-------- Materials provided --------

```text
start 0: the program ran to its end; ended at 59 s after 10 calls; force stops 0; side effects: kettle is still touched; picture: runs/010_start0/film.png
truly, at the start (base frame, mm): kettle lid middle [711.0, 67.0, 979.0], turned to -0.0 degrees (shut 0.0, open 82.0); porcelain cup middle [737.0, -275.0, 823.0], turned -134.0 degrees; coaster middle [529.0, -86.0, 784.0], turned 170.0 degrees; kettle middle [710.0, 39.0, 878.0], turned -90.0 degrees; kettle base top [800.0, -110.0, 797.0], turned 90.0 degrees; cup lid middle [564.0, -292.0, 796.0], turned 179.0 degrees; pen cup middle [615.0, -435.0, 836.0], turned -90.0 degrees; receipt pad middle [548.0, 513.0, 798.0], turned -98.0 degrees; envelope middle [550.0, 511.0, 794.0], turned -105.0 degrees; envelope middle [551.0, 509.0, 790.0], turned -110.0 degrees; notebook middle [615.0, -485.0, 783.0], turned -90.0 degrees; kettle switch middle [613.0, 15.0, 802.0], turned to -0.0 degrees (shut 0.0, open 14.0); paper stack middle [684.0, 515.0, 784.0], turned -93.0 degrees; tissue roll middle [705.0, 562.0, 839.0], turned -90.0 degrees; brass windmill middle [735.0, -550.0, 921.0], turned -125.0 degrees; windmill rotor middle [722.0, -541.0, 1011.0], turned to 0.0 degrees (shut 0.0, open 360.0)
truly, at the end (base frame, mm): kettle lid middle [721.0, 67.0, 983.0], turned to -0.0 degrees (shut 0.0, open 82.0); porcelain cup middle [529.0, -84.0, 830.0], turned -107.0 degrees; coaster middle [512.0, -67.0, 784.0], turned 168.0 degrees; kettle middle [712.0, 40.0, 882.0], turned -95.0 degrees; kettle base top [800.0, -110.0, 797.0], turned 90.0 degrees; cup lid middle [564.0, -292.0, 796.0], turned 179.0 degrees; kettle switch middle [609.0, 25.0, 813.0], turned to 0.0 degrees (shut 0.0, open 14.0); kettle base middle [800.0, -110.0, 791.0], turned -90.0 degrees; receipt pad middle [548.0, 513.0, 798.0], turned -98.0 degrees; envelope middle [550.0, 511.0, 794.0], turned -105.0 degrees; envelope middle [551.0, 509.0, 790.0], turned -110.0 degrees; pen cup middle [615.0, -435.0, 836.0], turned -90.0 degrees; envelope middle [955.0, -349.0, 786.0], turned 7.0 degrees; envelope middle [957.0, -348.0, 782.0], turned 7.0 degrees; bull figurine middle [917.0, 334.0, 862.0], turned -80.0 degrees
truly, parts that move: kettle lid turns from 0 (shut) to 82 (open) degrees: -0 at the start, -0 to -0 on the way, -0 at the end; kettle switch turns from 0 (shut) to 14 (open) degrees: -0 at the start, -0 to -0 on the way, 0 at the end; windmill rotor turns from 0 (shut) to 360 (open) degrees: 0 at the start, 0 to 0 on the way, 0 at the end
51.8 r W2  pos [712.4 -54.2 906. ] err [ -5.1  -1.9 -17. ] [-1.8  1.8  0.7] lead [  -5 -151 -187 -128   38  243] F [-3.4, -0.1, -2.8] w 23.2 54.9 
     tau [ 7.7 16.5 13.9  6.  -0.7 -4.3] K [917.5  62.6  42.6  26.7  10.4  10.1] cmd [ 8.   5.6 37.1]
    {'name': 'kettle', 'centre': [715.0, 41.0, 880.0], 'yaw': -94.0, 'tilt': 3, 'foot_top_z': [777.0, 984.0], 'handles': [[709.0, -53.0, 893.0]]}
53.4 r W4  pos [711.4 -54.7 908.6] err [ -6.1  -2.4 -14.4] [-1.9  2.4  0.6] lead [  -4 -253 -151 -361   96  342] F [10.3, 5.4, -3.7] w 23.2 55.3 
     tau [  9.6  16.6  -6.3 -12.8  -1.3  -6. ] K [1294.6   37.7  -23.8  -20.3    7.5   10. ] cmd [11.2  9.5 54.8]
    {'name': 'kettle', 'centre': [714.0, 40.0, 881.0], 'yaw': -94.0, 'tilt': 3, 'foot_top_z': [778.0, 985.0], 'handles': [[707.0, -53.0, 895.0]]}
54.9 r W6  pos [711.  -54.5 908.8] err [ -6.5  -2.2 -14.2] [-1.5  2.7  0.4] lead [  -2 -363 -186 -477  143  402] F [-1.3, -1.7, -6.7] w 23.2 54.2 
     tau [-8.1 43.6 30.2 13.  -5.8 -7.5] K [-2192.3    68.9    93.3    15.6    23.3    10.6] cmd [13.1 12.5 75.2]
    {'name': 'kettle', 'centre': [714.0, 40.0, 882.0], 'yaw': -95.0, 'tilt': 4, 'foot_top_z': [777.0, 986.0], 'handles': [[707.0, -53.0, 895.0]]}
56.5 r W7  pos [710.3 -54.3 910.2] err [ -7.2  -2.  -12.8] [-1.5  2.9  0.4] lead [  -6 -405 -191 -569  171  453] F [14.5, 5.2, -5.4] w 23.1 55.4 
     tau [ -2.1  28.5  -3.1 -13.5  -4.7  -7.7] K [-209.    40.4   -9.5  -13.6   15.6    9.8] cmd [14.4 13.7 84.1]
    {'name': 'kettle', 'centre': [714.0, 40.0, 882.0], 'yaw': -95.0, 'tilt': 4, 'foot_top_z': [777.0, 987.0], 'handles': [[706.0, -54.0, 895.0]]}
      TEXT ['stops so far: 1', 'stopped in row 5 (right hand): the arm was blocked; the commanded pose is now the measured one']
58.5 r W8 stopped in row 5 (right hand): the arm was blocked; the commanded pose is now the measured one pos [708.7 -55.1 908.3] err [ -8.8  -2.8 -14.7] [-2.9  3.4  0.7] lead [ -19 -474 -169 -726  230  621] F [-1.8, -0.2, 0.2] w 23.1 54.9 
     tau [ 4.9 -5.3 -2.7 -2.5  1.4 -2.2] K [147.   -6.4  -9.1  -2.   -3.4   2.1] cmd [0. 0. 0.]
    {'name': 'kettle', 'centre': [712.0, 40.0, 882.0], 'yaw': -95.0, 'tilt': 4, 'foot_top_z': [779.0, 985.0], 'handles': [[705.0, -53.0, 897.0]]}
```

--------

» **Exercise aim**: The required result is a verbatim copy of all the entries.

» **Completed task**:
```text
start 0: the program ran to its end; ended at 59 s after 10 calls; force stops 0; side effects: kettle is still touched; picture: runs/010_start0/film.png
truly, at the start (base frame, mm): kettle lid middle [711.0, 67.0, 979.0], turned to -0.0 degrees (shut 0.0, open 82.0); porcelain cup middle [737.0, -275.0, 823.0], turned -134.0 degrees; coaster middle [529.0, -86.0, 784.0], turned 170.0 degrees; kettle middle [710.0, 39.0, 878.0], turned -90.0 degrees; kettle base top [800.0, -110.0, 797.0], turned 90.0 degrees; cup lid middle [564.0, -292.0, 796.0], turned 179.0 degrees; pen cup middle [615.0, -435.0, 836.0], turned -90.0 degrees; receipt pad middle [548.0, 513.0, 798.0], turned -98.0 degrees; envelope middle [550.0, 511.0, 794.0], turned -105.0 degrees; envelope middle [551.0, 509.0, 790.0], turned -110.0 degrees; notebook middle [615.0, -485.0, 783.0], turned -90.0 degrees; kettle switch middle [613.0, 15.0, 802.0], turned to -0.0 degrees (shut 0.0, open 14.0); paper stack middle [684.0, 515.0, 784.0], turned -93.0 degrees; tissue roll middle [705.0, 562.0, 839.0], turned -90.0 degrees; brass windmill middle [735.0, -550.0, 921.0], turned -125.0 degrees; windmill rotor middle [722.0, -541.0, 1011.0], turned to 0.0 degrees (shut 0.0, open 360.0)
truly, at the end (base frame, mm): kettle lid middle [721.0, 67.0, 983.0], turned to -0.0 degrees (shut 0.0, open 82.0); porcelain cup middle [529.0, -84.0, 830.0], turned -107.0 degrees; coaster middle [512.0, -67.0, 784.0], turned 168.0 degrees; kettle middle [712.0, 40.0, 882.0], turned -95.0 degrees; kettle base top [800.0, -110.0, 797.0], turned 90.0 degrees; cup lid middle [564.0, -292.0, 796.0], turned 179.0 degrees; kettle switch middle [609.0, 25.0, 813.0], turned to 0.0 degrees (shut 0.0, open 14.0); kettle base middle [800.0, -110.0, 791.0], turned -90.0 degrees; receipt pad middle [548.0, 513.0, 798.0], turned -98.0 degrees; envelope middle [550.0, 511.0, 794.0], turned -105.0 degrees; envelope middle [551.0, 509.0, 790.0], turned -110.0 degrees; pen cup middle [615.0, -435.0, 836.0], turned -90.0 degrees; envelope middle [955.0, -349.0, 786.0], turned 7.0 degrees; envelope middle [957.0, -348.0, 782.0], turned 7.0 degrees; bull figurine middle [917.0, 334.0, 862.0], turned -80.0 degrees
truly, parts that move: kettle lid turns from 0 (shut) to 82 (open) degrees: -0 at the start, -0 to -0 on the way, -0 at the end; kettle switch turns from 0 (shut) to 14 (open) degrees: -0 at the start, -0 to -0 on the way, 0 at the end; windmill rotor turns from 0 (shut) to 360 (open) degrees: 0 at the start, 0 to 0 on the way, 0 at the end
51.8 r W2  pos [712.4 -54.2 906. ] err [ -5.1  -1.9 -17. ] [-1.8  1.8  0.7] lead [  -5 -151 -187 -128   38  243] F [-3.4, -0.1, -2.8] w 23.2 54.9 
     tau [ 7.7 16.5 13.9  6.  -0.7 -4.3] K [917.5  62.6  42.6  26.7  10.4  10.1] cmd [ 8.   5.6 37.1]
    {'name': 'kettle', 'centre': [715.0, 41.0, 880.0], 'yaw': -94.0, 'tilt': 3, 'foot_top_z': [777.0, 984.0], 'handles': [[709.0, -53.0, 893.0]]}
53.4 r W4  pos [711.4 -54.7 908.6] err [ -6.1  -2.4 -14.4] [-1.9  2.4  0.6] lead [  -4 -253 -151 -361   96  342] F [10.3, 5.4, -3.7] w 23.2 55.3 
     tau [  9.6  16.6  -6.3 -12.8  -1.3  -6. ] K [1294.6   37.7  -23.8  -20.3    7.5   10. ] cmd [11.2  9.5 54.8]
    {'name': 'kettle', 'centre': [714.0, 40.0, 881.0], 'yaw': -94.0, 'tilt': 3, 'foot_top_z': [778.0, 985.0], 'handles': [[707.0, -53.0, 895.0]]}
54.9 r W6  pos [711.  -54.5 908.8] err [ -6.5  -2.2 -14.2] [-1.5  2.7  0.4] lead [  -2 -363 -186 -477  143  402] F [-1.3, -1.7, -6.7] w 23.2 54.2 
     tau [-8.1 43.6 30.2 13.  -5.8 -7.5] K [-2192.3    68.9    93.3    15.6    23.3    10.6] cmd [13.1 12.5 75.2]
    {'name': 'kettle', 'centre': [714.0, 40.0, 882.0], 'yaw': -95.0, 'tilt': 4, 'foot_top_z': [777.0, 986.0], 'handles': [[707.0, -53.0, 895.0]]}
56.5 r W7  pos [710.3 -54.3 910.2] err [ -7.2  -2.  -12.8] [-1.5  2.9  0.4] lead [  -6 -405 -191 -569  171  453] F [14.5, 5.2, -5.4] w 23.1 55.4 
     tau [ -2.1  28.5  -3.1 -13.5  -4.7  -7.7] K [-209.    40.4   -9.5  -13.6   15.6    9.8] cmd [14.4 13.7 84.1]
    {'name': 'kettle', 'centre': [714.0, 40.0, 882.0], 'yaw': -95.0, 'tilt': 4, 'foot_top_z': [777.0, 987.0], 'handles': [[706.0, -54.0, 895.0]]}
      TEXT ['stops so far: 1', 'stopped in row 5 (right hand): the arm was blocked; the commanded pose is now the measured one']
58.5 r W8 stopped in row 5 (right hand): the arm was blocked; the commanded pose is now the measured one pos [708.7 -55.1 908.3] err [ -8.8  -2.8 -14.7] [-2.9  3.4  0.7] lead [ -19 -474 -169 -726  230  621] F [-1.8, -0.2, 0.2] w 23.1 54.9 
     tau [ 4.9 -5.3 -2.7 -2.5  1.4 -2.2] K [147.   -6.4  -9.1  -2.   -3.4   2.1] cmd [0. 0. 0.]
    {'name': 'kettle', 'centre': [712.0, 40.0, 882.0], 'yaw': -95.0, 'tilt': 4, 'foot_top_z': [779.0, 985.0], 'handles': [[705.0, -53.0, 897.0]]}
```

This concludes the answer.